Vous me dites de si belles choses sur la brièveté de la vie, et sur le mépris des honneurs qui durent si peu, que je ne comprends pas que vous vouliez d’un autre côté que j’aie du chagrin de n’être point maréchal. Non, Madame, je n’en aurai point[2] et je vous en ai dit mes raisons. Si je voulois épuiser cette matière, j’irois bien plus loin ; mais je vous garde encore quelque chose, en cas que vos foiblesses vous reprennent une autre fois.


1681

878. — DE MADAME DE SÉVIGNÉ AU COMTE DE BUSSY RABUTIN.

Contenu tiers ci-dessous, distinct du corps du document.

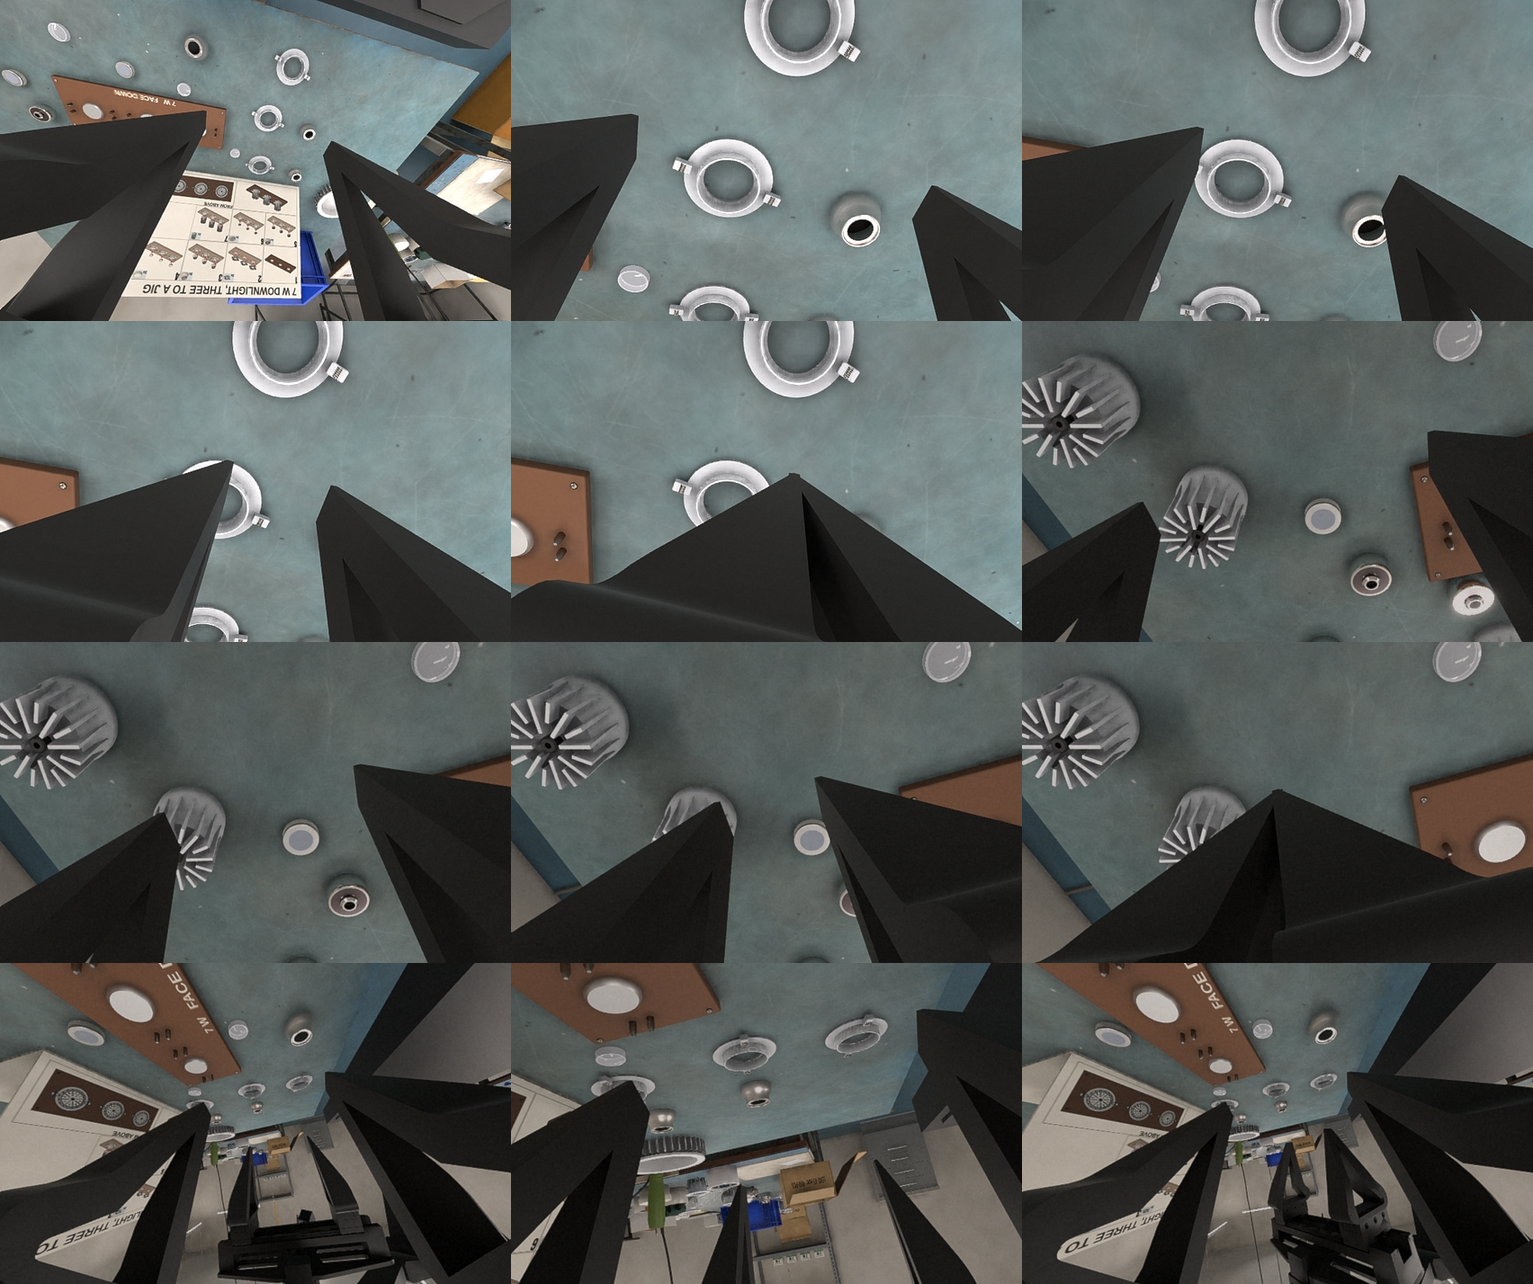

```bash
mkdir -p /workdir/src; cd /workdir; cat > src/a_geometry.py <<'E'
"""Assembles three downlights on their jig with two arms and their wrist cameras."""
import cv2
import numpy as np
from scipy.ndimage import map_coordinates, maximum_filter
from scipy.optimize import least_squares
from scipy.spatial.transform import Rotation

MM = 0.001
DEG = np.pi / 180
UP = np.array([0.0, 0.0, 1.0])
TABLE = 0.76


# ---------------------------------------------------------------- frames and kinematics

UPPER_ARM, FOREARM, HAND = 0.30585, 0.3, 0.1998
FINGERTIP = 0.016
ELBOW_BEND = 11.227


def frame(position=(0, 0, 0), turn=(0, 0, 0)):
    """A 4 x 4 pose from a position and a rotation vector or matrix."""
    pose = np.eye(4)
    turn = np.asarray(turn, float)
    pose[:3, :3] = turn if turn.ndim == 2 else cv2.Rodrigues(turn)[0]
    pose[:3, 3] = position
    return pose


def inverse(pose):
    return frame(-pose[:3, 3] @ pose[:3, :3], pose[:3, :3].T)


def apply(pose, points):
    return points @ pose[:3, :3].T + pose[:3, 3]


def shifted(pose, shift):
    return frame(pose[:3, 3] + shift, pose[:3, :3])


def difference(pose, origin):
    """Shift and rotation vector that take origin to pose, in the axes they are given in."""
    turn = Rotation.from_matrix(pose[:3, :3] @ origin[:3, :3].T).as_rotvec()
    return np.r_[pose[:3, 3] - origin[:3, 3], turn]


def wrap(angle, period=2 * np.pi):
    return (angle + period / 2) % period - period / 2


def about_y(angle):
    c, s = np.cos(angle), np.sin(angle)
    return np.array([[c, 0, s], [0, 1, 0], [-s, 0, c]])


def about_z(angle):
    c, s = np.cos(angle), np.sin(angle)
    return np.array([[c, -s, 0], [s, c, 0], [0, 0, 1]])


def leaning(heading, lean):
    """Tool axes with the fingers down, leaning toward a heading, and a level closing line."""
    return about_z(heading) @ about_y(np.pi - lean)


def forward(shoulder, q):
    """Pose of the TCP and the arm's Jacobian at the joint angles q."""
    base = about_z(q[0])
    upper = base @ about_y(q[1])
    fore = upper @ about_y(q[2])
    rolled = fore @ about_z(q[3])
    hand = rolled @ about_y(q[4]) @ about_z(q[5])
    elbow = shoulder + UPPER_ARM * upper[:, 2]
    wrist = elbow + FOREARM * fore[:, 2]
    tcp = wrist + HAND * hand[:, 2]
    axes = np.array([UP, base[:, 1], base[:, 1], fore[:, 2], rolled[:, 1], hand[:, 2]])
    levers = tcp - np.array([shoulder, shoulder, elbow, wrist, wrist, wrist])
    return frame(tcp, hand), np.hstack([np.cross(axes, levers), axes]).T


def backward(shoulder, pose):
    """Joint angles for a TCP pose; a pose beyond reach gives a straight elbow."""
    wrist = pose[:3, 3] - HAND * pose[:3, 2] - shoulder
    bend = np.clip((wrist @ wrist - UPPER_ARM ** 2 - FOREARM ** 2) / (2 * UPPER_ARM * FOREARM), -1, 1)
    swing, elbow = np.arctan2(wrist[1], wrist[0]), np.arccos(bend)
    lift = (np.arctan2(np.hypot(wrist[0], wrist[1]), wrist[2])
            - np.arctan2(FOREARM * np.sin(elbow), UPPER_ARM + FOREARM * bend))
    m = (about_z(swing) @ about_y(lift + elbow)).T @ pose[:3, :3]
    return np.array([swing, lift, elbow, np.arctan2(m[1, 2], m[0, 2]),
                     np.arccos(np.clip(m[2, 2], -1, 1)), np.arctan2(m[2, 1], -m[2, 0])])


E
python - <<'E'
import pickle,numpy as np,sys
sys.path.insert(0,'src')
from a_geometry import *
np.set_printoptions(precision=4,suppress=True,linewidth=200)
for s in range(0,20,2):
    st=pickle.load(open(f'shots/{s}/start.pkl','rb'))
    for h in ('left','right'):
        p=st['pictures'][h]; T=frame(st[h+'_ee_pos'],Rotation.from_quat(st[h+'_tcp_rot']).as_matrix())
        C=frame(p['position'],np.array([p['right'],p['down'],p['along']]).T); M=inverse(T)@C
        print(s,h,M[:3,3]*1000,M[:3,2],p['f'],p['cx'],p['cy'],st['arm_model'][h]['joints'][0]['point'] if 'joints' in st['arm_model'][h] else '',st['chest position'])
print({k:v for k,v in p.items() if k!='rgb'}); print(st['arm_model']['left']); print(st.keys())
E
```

Trois semaines après que j’eus écrit cette lettre, je reçus celle-ci de Mme de Sévigné.
À Paris, ce 28e avril 1681.

Vous avez reçu une de mes lettres, mon cousin, dans le temps que j’ai reçu la vôtre ; cela arrive souvent. Je ne

  1. 5. « Quand il le mérite, je le dis, et j’en suis bien aise, etc. » (Manuscrit de la Bibliothèque impériale.)
  2. 6 « …que j’aie du chagrin de n’en point avoir. Non, Madame, je n’aurai point de chagrin. » (Ibidem.)